Country potato salad
The must-have food at every summer picnic is potato salad. Here is a mayo-free version with a rustic look and fresh, country taste.
You can create a great meal by serving it with turkey burgers and a leafy green side salad. Then make the perfect, colorful ending with chilled fresh watermelon wedges along with grape clusters.
Country potato salad
4 large red potatoes, washed and unpeeled
1 dill pickle, chopped
2 scallions, chopped, including stems
2 stalks celery, chopped
1 tablespoon fresh parsley, chopped (1 teaspoon dried may be substituted)
1 tablespoon fresh basil, chopped (1 teaspoon dried may be substituted)
1 tablespoon fresh thyme, chopped (1 teaspoon dried may be substituted)
1 tablespoon apple cider vinegar (red wine vinegar may be substituted)
1 teaspoon dried dill
1/2 teaspoon paprika
Salt and freshly ground pepper to taste
Dressing
1/4 cup virgin olive oil
2 tablespoons apple cider vinegar (red wine vinegar may be substituted)
1/2 Tbsp.
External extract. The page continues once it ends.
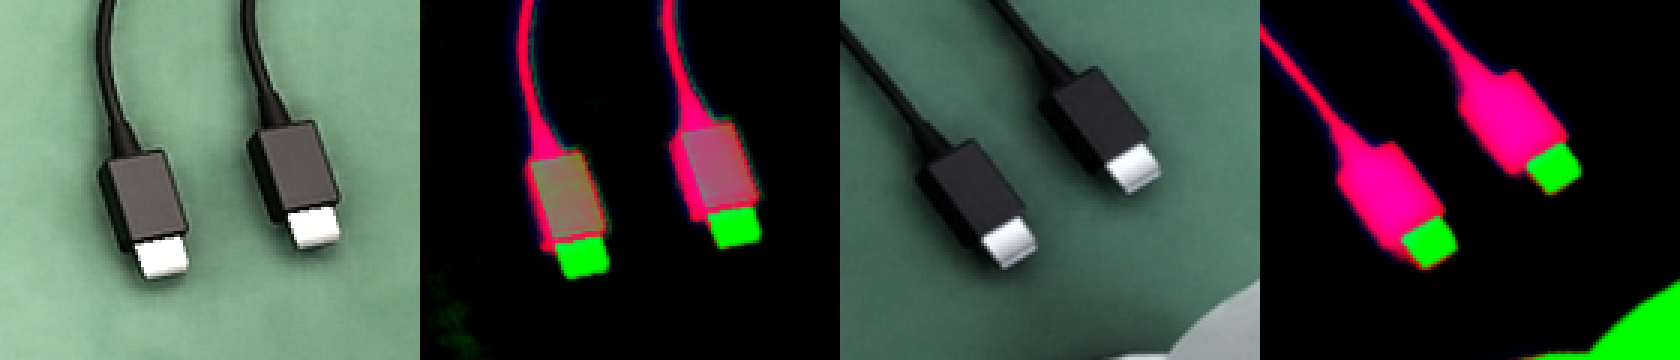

Dijon mustard
Paprika (garnish with a sprinkle before serving)
In large pot cover unpeeled potatoes with water. Cover pot and bring to boil over high heat. Reduce heat to medium-low, keep covered, and simmer until tender, about 10 to 12 minutes.
Remove from heat and drain water. Refill pot with cold water to allow potatoes to cool. Once cool, cut potatoes into cubes.
Place cubed potatoes in large bowl and toss gently with pickle, scallions, celery, herbs, vinegar, dill, paprika, salt and pepper.
In small mixing bowl, whisk dressing ingredients together. Pour over potato mixture and gently toss again to coat well. Refrigerate until ready to serve.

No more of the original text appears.